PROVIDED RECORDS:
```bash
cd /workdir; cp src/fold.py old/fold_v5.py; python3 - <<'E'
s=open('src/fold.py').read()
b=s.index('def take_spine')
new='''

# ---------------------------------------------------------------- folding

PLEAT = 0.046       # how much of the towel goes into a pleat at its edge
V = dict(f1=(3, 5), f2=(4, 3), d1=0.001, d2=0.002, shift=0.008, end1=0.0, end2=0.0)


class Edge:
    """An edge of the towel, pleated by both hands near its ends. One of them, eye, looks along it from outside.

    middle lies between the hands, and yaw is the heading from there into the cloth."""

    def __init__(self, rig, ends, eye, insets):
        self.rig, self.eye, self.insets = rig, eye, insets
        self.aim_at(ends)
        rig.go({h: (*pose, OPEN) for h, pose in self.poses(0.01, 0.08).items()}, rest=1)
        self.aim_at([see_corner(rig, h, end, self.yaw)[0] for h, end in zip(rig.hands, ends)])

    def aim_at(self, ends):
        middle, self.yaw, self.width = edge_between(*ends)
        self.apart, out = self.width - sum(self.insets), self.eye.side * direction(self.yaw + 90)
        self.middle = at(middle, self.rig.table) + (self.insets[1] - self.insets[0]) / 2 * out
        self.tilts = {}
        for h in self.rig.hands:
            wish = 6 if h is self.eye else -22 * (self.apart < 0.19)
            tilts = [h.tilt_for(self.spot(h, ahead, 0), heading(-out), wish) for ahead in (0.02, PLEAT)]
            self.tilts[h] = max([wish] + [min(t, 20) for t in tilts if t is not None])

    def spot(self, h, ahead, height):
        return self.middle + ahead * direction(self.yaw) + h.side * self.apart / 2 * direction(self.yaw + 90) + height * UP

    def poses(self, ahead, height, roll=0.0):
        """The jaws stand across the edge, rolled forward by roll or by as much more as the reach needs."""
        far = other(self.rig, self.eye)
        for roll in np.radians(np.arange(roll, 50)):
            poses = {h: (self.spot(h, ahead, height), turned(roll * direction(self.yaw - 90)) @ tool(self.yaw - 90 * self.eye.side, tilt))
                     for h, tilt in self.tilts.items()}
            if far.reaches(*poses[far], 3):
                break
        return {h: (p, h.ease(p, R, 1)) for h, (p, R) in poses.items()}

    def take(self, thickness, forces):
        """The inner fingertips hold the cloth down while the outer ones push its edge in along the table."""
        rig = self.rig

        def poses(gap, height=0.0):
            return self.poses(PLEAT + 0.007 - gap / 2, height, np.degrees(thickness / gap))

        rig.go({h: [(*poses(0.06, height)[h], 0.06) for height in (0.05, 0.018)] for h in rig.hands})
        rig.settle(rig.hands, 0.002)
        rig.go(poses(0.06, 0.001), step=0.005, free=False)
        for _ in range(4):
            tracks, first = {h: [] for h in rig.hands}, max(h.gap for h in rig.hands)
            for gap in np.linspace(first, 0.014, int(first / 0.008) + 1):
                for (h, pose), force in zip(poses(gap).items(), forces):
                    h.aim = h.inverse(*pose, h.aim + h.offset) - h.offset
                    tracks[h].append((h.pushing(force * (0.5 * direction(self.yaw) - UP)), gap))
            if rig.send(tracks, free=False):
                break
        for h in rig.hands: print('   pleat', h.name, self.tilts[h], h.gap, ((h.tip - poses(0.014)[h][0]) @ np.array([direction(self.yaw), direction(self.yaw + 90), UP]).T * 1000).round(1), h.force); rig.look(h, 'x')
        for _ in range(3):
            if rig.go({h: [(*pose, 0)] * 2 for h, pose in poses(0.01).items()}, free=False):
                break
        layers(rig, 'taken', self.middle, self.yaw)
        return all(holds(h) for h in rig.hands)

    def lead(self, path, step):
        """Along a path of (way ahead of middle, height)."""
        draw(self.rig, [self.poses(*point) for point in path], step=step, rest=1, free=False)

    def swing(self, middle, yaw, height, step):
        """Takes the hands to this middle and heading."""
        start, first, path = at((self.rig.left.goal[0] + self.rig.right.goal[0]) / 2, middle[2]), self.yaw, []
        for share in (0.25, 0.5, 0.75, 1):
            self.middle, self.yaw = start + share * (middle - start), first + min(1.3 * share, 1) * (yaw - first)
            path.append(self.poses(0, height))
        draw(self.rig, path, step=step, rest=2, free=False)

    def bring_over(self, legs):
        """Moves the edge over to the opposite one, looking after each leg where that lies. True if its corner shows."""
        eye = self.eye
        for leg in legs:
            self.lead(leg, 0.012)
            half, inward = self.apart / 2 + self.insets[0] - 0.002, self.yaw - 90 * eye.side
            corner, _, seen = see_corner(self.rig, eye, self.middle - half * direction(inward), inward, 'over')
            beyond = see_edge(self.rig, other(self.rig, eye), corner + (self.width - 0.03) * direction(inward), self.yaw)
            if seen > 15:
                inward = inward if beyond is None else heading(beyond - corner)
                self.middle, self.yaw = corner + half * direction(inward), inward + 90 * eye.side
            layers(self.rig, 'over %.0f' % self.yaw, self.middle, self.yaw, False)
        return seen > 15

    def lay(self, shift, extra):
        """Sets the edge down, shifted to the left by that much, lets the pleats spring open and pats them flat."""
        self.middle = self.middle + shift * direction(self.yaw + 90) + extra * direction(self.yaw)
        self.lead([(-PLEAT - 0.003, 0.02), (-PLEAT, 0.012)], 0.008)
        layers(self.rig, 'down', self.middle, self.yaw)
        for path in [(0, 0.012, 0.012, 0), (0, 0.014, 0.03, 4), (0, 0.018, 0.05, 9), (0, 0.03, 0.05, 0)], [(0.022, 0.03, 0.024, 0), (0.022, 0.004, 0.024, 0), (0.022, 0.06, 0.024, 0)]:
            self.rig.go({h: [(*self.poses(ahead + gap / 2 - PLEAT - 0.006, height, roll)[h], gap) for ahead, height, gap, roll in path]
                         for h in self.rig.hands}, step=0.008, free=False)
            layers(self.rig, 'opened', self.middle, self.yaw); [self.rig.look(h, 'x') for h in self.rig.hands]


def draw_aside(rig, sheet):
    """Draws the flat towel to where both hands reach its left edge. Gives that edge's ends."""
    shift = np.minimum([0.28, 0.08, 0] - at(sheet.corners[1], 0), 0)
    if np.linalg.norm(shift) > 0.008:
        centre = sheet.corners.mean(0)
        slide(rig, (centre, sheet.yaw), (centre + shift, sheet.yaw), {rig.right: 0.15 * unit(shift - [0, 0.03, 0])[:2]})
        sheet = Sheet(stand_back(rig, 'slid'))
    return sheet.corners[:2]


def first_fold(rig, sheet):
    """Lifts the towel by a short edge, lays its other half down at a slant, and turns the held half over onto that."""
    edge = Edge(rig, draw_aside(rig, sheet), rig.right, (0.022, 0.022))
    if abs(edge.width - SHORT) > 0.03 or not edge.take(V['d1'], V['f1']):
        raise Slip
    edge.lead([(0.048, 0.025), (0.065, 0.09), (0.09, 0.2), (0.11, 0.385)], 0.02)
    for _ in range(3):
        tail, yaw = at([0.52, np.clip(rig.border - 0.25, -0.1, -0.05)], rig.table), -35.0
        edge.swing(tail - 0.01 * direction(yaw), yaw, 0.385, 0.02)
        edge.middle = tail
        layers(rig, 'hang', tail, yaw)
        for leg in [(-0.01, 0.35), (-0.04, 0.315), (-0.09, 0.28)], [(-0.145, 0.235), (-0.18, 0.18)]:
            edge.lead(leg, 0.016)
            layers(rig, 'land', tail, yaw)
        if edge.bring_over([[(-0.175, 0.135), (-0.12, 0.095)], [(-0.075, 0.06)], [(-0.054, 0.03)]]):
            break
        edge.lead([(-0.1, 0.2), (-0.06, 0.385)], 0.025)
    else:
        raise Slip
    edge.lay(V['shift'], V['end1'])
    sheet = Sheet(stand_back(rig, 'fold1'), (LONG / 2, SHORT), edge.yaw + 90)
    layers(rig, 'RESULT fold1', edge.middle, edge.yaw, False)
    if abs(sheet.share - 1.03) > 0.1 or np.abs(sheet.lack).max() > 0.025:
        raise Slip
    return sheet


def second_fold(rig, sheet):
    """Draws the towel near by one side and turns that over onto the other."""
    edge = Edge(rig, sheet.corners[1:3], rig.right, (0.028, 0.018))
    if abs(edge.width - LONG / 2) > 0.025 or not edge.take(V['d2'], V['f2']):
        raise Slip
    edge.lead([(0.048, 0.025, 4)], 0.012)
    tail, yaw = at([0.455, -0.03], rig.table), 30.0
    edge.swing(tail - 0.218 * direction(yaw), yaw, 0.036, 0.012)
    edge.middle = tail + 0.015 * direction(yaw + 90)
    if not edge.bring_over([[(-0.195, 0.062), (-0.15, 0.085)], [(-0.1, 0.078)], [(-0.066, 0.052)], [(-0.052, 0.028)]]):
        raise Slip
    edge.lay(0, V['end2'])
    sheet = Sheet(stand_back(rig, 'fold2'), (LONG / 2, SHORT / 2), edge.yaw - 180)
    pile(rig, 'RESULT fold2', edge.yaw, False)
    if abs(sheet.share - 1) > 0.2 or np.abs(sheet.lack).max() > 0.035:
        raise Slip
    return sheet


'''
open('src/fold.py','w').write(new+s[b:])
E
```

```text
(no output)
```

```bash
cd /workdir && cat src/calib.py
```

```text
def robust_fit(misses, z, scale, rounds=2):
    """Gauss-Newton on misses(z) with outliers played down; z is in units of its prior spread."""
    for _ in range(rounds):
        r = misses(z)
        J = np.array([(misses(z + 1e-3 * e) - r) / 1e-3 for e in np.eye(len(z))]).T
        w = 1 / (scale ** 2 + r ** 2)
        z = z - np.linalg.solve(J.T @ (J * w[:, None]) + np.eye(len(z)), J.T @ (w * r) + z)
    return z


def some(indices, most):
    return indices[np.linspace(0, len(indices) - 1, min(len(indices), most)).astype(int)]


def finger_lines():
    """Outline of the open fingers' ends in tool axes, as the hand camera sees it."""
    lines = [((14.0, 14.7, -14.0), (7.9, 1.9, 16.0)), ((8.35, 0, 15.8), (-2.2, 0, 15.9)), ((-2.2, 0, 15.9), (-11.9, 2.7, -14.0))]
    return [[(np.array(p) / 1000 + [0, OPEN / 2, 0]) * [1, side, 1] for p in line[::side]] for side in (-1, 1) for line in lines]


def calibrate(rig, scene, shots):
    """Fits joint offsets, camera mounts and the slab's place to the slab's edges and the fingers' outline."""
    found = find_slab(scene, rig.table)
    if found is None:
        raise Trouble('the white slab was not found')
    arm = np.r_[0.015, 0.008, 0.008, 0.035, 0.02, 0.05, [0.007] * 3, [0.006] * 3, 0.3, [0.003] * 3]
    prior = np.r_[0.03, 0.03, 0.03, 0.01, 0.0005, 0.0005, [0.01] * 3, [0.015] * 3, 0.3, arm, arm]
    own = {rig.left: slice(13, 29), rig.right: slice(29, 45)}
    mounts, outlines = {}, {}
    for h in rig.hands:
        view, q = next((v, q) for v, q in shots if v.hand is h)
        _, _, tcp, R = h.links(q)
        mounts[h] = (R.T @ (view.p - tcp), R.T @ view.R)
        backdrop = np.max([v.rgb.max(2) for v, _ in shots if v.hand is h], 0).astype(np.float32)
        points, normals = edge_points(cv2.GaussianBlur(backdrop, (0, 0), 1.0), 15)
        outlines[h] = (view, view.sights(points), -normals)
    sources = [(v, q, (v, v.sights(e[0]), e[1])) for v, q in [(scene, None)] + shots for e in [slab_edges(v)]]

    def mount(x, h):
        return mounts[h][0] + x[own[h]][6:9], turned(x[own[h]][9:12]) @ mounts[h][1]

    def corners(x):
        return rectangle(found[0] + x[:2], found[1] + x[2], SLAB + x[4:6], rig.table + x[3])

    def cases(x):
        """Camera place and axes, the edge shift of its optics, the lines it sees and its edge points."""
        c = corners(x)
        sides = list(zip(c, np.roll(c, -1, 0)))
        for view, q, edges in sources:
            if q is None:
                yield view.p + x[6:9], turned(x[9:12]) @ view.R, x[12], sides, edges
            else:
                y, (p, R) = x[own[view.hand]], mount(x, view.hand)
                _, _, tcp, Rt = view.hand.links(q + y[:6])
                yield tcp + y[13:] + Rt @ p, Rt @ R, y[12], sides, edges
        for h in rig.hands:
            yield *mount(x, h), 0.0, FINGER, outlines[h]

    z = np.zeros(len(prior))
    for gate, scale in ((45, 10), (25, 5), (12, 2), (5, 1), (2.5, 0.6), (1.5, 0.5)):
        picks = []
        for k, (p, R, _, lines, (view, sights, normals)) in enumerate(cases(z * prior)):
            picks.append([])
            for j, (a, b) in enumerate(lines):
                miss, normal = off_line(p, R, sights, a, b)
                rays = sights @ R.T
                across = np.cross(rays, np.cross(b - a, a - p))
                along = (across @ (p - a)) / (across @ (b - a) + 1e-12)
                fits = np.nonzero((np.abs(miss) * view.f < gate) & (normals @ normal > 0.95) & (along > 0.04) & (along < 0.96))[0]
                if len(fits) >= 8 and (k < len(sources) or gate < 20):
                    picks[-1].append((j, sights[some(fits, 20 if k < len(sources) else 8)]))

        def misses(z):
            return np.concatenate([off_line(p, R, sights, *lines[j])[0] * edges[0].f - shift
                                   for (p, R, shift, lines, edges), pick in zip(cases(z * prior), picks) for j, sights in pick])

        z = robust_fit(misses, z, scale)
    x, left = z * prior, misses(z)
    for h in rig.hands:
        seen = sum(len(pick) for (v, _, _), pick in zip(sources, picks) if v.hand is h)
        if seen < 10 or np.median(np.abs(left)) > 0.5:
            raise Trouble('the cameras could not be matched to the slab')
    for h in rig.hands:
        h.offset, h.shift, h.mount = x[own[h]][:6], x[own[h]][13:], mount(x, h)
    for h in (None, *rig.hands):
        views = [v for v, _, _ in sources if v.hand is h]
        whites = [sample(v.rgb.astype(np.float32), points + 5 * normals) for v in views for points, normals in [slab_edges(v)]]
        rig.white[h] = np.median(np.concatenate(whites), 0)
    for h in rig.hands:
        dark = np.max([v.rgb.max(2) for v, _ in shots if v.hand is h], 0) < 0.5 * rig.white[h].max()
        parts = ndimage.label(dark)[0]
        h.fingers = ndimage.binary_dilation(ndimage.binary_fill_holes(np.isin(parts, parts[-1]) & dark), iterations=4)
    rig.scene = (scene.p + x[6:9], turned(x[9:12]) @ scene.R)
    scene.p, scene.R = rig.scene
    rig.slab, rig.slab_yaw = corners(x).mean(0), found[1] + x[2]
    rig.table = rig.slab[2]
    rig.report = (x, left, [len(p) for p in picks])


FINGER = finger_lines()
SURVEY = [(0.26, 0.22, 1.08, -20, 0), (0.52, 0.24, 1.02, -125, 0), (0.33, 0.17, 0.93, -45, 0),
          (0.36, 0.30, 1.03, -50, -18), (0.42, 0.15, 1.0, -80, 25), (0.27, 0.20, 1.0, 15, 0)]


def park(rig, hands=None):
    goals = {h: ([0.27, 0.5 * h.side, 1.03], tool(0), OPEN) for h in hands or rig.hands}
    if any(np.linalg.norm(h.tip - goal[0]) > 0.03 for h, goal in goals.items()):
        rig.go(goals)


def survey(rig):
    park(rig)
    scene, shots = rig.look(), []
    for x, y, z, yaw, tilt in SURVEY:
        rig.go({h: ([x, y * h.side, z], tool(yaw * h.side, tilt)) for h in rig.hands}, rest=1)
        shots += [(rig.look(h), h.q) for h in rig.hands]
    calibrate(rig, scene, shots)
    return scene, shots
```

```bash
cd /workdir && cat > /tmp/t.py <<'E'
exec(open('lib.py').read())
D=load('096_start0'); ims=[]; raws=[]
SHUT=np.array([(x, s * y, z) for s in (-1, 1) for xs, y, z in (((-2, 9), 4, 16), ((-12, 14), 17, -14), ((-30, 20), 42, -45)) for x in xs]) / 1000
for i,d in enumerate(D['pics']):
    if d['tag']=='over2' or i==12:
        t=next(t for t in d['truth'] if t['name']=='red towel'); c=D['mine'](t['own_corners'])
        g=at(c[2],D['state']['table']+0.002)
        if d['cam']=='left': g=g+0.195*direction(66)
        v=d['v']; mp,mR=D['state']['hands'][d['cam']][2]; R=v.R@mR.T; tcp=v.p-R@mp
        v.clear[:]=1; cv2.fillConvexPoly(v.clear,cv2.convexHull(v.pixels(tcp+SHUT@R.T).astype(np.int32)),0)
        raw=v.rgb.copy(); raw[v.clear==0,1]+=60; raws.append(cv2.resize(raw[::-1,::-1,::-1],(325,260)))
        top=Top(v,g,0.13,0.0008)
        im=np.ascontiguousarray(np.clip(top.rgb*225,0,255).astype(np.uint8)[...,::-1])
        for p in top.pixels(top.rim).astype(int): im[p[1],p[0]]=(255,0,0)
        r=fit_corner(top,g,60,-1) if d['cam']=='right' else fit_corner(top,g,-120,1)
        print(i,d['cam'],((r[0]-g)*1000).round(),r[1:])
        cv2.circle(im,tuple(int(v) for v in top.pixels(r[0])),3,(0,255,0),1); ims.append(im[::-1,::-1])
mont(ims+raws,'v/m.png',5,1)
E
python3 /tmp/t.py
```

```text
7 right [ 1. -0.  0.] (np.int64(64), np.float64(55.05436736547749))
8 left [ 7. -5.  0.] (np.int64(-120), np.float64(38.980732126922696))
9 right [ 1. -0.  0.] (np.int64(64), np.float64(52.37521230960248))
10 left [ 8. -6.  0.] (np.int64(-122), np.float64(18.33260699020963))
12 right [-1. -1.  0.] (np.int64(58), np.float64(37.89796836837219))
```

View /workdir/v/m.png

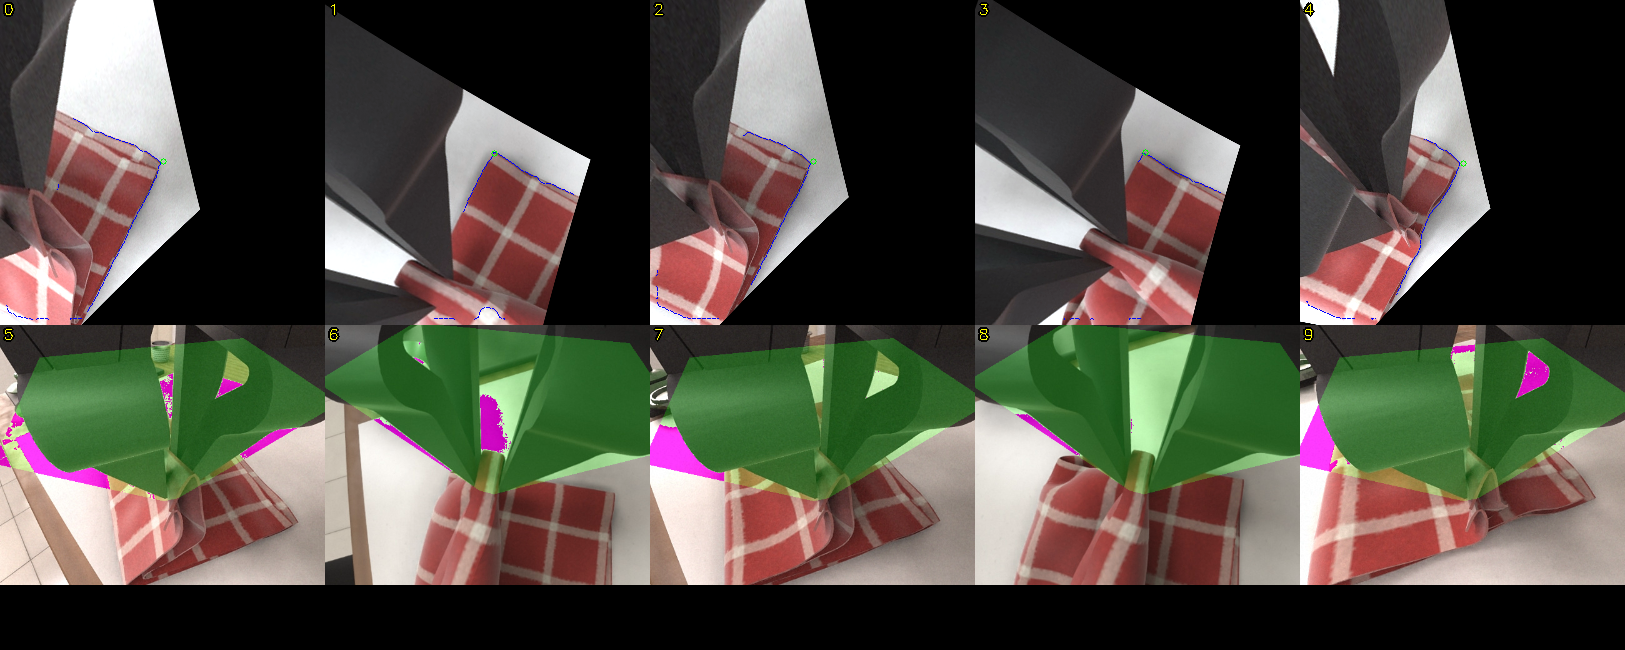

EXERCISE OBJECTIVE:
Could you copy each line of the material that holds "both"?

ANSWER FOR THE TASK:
    """An edge of the towel, pleated by both hands near its ends. One of them, eye, looks along it from outside.
    """Draws the flat towel to where both hands reach its left edge. Gives that edge's ends."""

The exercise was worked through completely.